Nicolas Maduro is in withdrawal. The narrative of violence that he developed in an interview at the Spanish media, Sixth News, with Jordi Évole was: "The people are already armed", "They organize as militiaman in their neighborhood, in their factory, in the university...In the different areas", "There are corps of combatants", "We have the experience of twenty years of struggle", "Bolivarians do not give up, we fight with our nails".

Maduro appeals to his last refuge, the fear of war, to maintain the usurpation of the Venezuela Presidency. In the case of the United States, he threatens with the recreation of the image that in Venezuela will happen another Vietnam.

At this point, Maduro lacks military force and political action. He has no real bargaining power. The celebrations of 2F and 4F prove it. He lost popular support. He has the delirium to immolate for the "Chavism revolution" to remain as a revolutionary icon of the international left movement, which is an act of prostration. Up to this point, he no longer has the international support of the Spanish political party Podemos. Its secretary-general, Pablo Iglesias, said: "the political and economic situation in Venezuela is disastrous".

After the recognition of the vast majority of the European countries to Juan Guaido as Acting President of Venezuela, the Kremlin knows that it is difficult to support Maduro in the Presidency and foresees his exit. Sergei Lavrov, Russian Foreign Minister, said on Tuesday "it will simply be the same regime change that the West has done many times". He expects that there is a high possibility that Maduro will be deposed by a military action.

So far, international pressure and peaceful resistance have not produced Maduro's negotiated exit. Such as the regimes of Hosni Mubarak in Egypt (2011), and Ferdinand Marcos in the Philippines (1986), among others.

So, Maduro challenges the political solution to the governance crisis in Venezuela. He insists on the usurpation of power because he is kidnapped by the mafia groups that control Venezuela, such as:

  • the drug trafficking business run by criminal gangs, FARC and ELN guerrillas, the Venezuelan generals of the Cartel de los Soles, the Mexican drug cartels, Hezbollah, among others;
  • contraband of the fuel operated by the Venezuelan National Guard; and
  • the gold and coltan mafias -the latter is led by Nicolas Maduro Guerra "Nicolacito" according to the deputy of the CausaR, Américo de Grazia.

As well as the link with Islamic terrorism through Tarek El Aissami, vice-president of the economic area.

This mafia dome entrenched in Venezuela is the one that has not allowed Maduro to leave the usurpation of power. He knows that amnesty does not apply to its members. Therefore, they have to gamble everything. Because if Maduro falls, the mafia-like state that today controls Venezuela crumbles.

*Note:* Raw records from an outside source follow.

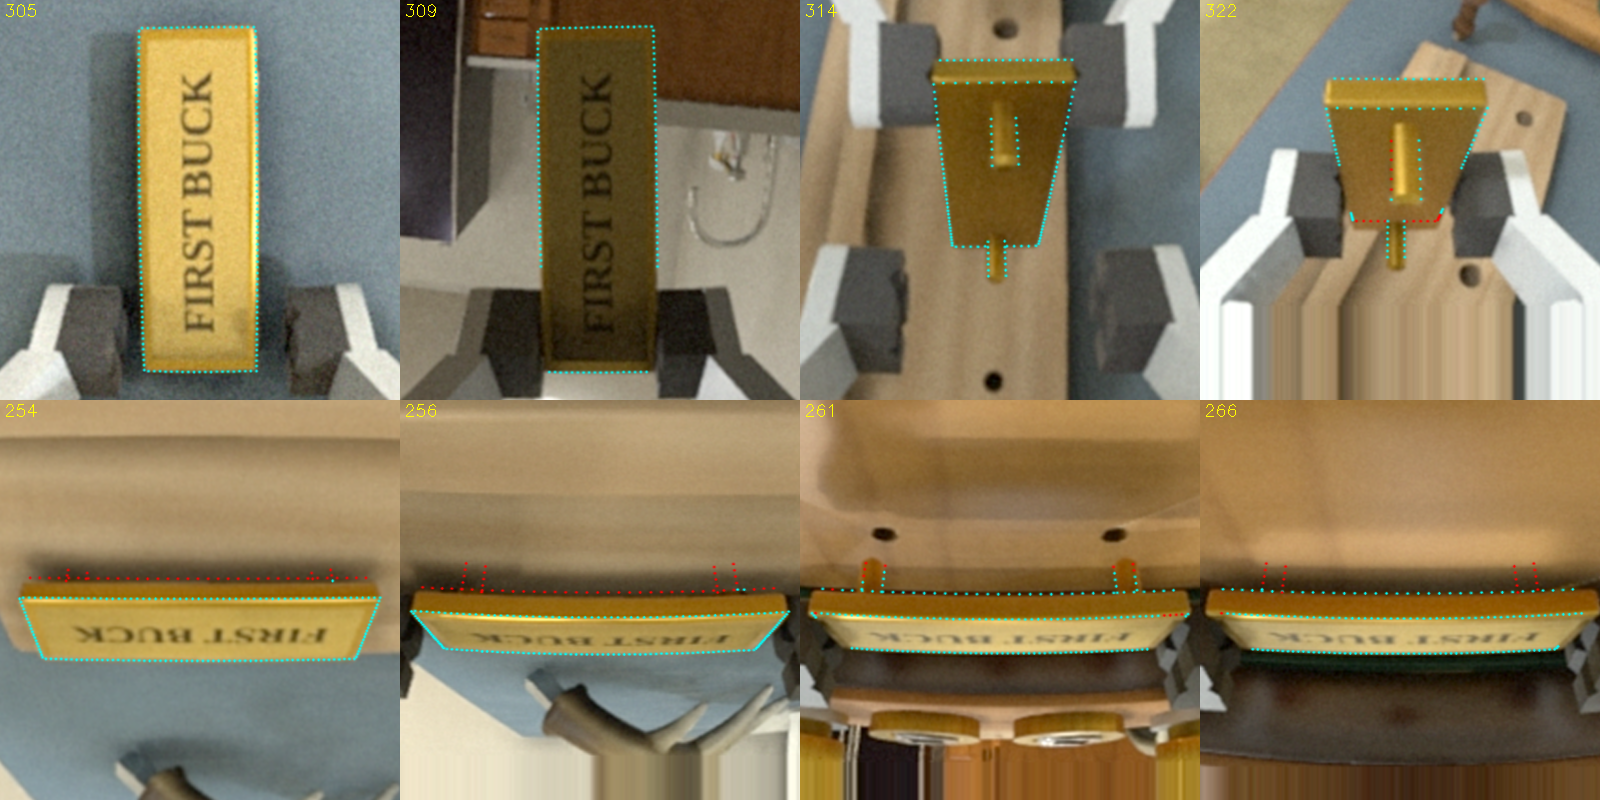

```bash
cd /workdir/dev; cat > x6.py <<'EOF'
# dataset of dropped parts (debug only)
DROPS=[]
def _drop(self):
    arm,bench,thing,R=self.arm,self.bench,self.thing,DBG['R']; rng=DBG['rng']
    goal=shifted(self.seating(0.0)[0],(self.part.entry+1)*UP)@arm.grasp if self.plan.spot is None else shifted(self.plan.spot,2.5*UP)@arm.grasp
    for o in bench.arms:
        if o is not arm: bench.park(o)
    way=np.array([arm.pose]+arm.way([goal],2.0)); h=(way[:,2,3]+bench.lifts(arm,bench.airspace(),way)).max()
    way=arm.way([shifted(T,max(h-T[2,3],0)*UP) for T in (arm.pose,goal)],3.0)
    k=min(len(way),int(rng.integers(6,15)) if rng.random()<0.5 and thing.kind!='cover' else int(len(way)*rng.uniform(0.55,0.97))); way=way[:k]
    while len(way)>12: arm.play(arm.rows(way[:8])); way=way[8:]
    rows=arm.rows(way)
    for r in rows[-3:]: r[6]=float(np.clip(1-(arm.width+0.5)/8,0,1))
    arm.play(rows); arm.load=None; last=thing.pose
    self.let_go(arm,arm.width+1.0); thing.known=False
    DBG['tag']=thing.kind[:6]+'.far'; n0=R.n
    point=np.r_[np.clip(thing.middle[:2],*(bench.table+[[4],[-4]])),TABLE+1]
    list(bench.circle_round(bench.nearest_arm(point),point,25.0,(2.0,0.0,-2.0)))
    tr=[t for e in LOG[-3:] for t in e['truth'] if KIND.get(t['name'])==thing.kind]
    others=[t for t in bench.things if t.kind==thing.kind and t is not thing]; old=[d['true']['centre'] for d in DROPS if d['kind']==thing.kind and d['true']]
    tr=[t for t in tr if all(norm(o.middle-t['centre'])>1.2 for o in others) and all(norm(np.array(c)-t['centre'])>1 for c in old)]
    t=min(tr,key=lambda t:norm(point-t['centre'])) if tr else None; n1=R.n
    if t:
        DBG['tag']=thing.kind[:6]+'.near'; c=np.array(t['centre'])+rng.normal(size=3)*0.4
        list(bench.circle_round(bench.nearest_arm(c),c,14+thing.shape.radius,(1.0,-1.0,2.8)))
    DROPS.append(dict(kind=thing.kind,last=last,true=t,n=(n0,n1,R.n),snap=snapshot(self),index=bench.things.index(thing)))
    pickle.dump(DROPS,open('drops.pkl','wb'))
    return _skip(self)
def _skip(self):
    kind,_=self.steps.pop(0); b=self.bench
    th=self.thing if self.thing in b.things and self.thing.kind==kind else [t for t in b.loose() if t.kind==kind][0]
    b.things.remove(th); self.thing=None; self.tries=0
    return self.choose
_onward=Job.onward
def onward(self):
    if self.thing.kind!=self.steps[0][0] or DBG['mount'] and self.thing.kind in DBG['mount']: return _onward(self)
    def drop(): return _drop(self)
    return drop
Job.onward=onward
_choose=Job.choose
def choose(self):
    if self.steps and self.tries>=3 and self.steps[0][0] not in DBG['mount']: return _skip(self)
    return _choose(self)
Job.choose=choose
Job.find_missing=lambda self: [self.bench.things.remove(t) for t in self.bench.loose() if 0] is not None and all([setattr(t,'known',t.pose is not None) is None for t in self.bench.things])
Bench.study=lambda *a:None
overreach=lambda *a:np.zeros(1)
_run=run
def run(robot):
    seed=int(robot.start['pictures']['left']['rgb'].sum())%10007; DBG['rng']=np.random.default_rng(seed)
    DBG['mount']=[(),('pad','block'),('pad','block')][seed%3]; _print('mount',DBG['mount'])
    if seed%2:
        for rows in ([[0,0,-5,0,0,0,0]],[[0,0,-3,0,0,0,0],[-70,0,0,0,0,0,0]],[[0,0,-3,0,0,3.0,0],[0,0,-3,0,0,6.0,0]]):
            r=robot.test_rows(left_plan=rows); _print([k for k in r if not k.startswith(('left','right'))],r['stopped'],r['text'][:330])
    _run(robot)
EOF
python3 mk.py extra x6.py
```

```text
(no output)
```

It is the same situation that happens in the Organization of American States when it comes to approving a resolution condemning Venezuela. The vast majority of Caribbean countries votes against or abstains. At first, it was thought that the relationship of these countries with Petrocaribe exercised the blackmail of the vote. Today, it is suspected that it is the participation in the drug trafficking business by the vast majority of the governments of the Caribbean islands that forces them to vote in favor of the "usurper" Maduro because in the case of Nicaragua the action is different.

At this moment, the struggle in Venezuela is not political, because if it were, Maduro would be somewhere else in the planet: Russia, Cuba, Turkey, South Africa, to name a few.

Maduro supports the link that has allowed oxygenating the Latin American irregular groups and yihadismo financially. He bets that the military leaders involved in illicit activities "do not crack", to continue extending the wrinkle until the interim President accepts a negotiation because he does not have the loyalty and obedience of the military high command.

Therefore, Maduro's stubbornness to continue usurping the Presidency of Venezuela has some characteristics similar to those of Manuel Noriega in Panama, in the sense that the Panamanian dictator had ties to drug trafficking, especially with the Medellin Cartel.

To stop the usurpation of the Presidency in Venezuela, not only requires an exit for Maduro and his family abroad, but also for the leaders of illicit activities. Otherwise, the option of military intervention will be activated to make room for a transitional government and elections.

Maduro is trapped by the mafia-State.